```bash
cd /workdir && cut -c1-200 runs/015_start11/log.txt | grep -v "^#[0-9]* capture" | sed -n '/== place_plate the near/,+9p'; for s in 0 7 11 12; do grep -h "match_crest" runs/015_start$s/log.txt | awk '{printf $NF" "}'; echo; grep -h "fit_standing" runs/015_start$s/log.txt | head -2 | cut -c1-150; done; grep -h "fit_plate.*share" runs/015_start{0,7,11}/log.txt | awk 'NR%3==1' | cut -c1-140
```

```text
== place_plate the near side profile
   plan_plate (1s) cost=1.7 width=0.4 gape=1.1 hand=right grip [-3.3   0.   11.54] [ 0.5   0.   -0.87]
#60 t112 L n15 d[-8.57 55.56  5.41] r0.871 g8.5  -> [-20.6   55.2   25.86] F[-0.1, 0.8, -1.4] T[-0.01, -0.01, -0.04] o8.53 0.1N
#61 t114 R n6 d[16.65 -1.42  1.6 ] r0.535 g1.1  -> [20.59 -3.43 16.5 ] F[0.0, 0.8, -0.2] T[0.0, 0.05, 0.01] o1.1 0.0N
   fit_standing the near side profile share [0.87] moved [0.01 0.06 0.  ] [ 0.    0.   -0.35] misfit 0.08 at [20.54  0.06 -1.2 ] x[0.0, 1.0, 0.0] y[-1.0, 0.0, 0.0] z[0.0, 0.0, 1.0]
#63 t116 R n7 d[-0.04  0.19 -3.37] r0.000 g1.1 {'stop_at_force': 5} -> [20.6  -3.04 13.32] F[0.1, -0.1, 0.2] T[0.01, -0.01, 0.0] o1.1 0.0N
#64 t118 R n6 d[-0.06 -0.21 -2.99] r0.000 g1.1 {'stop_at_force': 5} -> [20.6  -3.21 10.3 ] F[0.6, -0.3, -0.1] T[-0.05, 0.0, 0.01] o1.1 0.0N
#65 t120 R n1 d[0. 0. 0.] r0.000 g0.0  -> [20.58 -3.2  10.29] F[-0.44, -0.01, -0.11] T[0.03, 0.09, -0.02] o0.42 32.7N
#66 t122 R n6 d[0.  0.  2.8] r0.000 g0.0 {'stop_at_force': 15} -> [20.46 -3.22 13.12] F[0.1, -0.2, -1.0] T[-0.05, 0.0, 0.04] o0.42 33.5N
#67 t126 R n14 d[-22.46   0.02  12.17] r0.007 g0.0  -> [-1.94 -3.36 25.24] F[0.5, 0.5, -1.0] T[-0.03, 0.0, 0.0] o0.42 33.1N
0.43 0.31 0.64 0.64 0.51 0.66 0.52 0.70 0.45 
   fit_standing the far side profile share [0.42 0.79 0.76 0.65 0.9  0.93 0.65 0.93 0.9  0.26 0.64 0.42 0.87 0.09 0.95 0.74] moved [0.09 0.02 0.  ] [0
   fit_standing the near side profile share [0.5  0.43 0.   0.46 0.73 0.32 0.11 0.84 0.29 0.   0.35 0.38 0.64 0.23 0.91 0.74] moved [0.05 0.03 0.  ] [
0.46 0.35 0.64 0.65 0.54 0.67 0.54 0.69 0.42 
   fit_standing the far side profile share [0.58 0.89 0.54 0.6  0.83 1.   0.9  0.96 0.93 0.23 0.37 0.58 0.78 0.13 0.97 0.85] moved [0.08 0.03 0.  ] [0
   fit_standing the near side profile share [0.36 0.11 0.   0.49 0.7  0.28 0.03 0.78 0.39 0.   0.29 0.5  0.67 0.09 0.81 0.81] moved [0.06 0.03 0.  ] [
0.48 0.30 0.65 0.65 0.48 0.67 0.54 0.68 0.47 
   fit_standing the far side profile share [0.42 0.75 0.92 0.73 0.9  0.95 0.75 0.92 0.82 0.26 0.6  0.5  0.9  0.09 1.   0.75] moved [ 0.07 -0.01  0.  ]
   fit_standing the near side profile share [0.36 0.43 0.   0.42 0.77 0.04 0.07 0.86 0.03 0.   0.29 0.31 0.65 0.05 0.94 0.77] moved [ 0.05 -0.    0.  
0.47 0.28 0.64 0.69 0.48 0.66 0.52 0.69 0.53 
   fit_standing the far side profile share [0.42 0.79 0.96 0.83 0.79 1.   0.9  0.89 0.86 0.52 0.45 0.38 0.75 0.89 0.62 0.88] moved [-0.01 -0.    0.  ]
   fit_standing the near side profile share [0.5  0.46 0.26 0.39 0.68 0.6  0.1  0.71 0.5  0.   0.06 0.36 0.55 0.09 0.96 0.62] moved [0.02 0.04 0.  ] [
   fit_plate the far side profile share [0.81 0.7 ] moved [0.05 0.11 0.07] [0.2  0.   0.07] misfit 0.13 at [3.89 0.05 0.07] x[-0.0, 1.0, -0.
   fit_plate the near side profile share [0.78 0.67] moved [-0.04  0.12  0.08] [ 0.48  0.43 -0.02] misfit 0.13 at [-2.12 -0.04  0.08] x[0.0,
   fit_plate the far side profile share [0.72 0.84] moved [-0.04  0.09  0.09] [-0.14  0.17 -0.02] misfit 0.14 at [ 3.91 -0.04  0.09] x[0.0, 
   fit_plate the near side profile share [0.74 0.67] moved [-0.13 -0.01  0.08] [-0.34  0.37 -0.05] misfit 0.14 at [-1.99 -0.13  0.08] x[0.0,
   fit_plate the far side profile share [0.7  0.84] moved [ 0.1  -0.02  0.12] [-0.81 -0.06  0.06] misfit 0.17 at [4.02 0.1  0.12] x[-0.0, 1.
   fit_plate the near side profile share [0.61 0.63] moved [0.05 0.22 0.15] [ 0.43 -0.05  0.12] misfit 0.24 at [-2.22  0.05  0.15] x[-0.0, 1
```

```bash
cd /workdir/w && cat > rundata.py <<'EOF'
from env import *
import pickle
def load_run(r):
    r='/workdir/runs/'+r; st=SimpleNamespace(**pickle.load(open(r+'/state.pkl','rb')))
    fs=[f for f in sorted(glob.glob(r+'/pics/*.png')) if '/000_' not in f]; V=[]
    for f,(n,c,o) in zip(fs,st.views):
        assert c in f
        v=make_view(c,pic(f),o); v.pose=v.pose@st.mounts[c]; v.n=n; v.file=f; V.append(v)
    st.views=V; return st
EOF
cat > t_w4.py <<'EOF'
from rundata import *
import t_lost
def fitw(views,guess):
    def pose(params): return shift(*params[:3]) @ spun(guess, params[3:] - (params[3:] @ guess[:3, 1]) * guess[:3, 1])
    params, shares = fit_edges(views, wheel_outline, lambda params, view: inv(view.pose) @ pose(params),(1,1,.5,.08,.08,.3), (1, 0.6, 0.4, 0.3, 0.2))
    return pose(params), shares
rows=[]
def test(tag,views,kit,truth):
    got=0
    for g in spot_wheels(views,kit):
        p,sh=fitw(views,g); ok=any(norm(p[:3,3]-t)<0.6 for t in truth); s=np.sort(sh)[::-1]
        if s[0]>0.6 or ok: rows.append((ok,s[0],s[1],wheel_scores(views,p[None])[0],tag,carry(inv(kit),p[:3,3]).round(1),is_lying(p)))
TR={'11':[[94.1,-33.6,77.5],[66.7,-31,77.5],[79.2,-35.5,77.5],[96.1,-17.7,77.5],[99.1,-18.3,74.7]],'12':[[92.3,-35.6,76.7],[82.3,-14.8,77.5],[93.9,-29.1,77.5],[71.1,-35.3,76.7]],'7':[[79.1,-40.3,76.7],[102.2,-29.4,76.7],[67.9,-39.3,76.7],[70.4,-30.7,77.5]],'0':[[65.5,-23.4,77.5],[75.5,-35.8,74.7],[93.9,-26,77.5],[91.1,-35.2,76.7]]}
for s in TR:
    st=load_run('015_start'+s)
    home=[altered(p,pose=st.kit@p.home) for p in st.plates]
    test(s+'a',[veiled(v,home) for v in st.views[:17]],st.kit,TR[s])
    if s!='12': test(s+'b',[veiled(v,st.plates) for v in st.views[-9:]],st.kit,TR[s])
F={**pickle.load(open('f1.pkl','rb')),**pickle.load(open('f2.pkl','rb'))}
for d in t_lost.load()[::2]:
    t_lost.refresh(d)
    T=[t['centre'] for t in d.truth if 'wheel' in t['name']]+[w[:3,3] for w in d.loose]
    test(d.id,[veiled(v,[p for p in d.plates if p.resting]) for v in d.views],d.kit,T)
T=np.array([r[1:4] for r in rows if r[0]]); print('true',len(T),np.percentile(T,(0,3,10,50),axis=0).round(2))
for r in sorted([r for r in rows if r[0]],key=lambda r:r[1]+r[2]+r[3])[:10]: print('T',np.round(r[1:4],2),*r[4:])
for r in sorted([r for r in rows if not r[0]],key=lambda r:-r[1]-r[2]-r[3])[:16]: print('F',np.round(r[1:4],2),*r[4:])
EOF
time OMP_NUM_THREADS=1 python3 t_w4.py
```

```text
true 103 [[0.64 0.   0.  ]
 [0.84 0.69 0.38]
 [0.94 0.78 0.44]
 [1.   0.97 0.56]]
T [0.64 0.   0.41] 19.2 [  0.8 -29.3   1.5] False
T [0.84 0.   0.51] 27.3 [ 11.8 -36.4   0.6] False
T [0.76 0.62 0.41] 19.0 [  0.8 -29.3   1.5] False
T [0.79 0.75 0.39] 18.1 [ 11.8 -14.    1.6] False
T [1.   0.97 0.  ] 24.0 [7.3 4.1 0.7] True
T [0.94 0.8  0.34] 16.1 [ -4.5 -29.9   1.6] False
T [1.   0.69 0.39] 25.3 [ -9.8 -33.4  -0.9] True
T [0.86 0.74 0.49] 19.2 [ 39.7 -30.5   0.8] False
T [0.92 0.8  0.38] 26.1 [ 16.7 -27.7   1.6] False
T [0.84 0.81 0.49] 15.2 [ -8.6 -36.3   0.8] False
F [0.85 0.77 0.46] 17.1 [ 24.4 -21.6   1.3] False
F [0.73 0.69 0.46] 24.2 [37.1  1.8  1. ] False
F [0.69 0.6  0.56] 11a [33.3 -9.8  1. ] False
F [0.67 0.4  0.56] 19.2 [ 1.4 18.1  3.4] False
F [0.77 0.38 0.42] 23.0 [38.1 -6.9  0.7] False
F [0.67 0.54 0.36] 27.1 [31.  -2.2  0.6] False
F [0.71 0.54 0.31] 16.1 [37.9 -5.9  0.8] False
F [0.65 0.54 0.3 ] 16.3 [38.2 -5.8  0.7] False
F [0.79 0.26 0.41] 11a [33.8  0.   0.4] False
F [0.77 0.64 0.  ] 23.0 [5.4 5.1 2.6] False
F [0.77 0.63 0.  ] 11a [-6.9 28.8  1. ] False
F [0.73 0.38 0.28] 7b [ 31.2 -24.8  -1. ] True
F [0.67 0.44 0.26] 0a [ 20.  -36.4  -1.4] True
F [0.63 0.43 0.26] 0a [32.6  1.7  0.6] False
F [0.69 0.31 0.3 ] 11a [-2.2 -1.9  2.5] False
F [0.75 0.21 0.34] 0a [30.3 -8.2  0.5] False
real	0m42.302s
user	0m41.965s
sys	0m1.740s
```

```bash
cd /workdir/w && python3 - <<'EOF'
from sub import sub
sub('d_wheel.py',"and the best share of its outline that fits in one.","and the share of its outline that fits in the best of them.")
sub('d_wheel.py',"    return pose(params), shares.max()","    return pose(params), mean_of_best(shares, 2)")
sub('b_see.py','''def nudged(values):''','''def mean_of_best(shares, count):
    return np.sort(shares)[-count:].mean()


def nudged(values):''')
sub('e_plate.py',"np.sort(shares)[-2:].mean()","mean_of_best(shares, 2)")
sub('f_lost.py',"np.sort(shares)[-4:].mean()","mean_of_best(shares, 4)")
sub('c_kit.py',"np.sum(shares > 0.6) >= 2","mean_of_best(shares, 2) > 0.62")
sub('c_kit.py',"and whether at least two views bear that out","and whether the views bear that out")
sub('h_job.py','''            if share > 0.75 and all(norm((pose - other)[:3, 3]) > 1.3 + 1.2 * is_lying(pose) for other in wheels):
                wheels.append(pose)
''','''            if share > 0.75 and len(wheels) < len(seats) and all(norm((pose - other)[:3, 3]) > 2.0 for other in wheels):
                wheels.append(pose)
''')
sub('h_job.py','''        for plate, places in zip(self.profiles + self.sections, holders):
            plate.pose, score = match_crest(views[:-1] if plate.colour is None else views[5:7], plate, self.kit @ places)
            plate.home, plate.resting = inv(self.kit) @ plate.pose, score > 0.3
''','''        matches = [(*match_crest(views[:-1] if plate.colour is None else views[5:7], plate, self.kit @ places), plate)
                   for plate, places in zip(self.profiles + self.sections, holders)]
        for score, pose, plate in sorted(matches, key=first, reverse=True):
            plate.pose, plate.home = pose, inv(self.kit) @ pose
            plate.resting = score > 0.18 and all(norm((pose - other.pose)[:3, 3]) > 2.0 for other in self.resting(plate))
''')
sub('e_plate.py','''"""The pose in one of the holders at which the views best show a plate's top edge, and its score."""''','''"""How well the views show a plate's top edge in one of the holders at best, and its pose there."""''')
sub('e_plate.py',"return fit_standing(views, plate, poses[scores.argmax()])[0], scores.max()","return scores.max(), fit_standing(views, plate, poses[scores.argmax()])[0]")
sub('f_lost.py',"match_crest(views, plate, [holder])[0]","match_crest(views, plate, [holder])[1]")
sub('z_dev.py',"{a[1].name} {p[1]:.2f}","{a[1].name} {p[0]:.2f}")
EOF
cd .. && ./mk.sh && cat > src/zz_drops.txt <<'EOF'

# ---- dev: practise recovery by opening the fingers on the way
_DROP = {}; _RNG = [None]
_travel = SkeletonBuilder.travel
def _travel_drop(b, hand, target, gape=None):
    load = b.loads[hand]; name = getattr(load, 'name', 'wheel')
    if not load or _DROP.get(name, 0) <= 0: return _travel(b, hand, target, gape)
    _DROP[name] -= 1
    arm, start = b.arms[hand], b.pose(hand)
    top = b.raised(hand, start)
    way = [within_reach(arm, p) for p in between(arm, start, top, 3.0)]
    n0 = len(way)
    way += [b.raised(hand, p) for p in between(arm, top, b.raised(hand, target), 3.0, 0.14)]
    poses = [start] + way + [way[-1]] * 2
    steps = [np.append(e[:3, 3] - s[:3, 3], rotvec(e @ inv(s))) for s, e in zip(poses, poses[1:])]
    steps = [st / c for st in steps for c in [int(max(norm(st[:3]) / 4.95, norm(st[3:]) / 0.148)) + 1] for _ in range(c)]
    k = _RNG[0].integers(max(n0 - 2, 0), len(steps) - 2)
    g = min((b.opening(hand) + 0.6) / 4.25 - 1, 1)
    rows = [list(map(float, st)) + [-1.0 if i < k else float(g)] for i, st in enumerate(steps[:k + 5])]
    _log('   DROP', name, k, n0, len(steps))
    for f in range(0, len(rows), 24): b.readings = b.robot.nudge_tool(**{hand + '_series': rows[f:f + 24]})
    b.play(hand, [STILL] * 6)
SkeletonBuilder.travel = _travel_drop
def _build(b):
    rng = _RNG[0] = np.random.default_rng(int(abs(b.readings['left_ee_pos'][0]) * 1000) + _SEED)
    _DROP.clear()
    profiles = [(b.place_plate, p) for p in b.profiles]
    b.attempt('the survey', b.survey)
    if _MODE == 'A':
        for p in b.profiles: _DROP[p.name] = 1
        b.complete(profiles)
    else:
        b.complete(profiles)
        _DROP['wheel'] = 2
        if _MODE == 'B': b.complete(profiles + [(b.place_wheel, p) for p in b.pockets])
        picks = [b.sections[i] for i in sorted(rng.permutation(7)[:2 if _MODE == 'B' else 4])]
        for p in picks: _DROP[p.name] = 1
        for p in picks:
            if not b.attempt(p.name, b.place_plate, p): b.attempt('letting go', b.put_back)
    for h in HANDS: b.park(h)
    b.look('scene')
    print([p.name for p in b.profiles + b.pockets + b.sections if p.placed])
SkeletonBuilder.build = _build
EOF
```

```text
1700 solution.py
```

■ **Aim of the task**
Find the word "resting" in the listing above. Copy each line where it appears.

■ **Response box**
    test(d.id,[veiled(v,[p for p in d.plates if p.resting]) for v in d.views],d.kit,T)
            plate.home, plate.resting = inv(self.kit) @ plate.pose, score > 0.3
            plate.resting = score > 0.18 and all(norm((pose - other.pose)[:3, 3]) > 2.0 for other in self.resting(plate))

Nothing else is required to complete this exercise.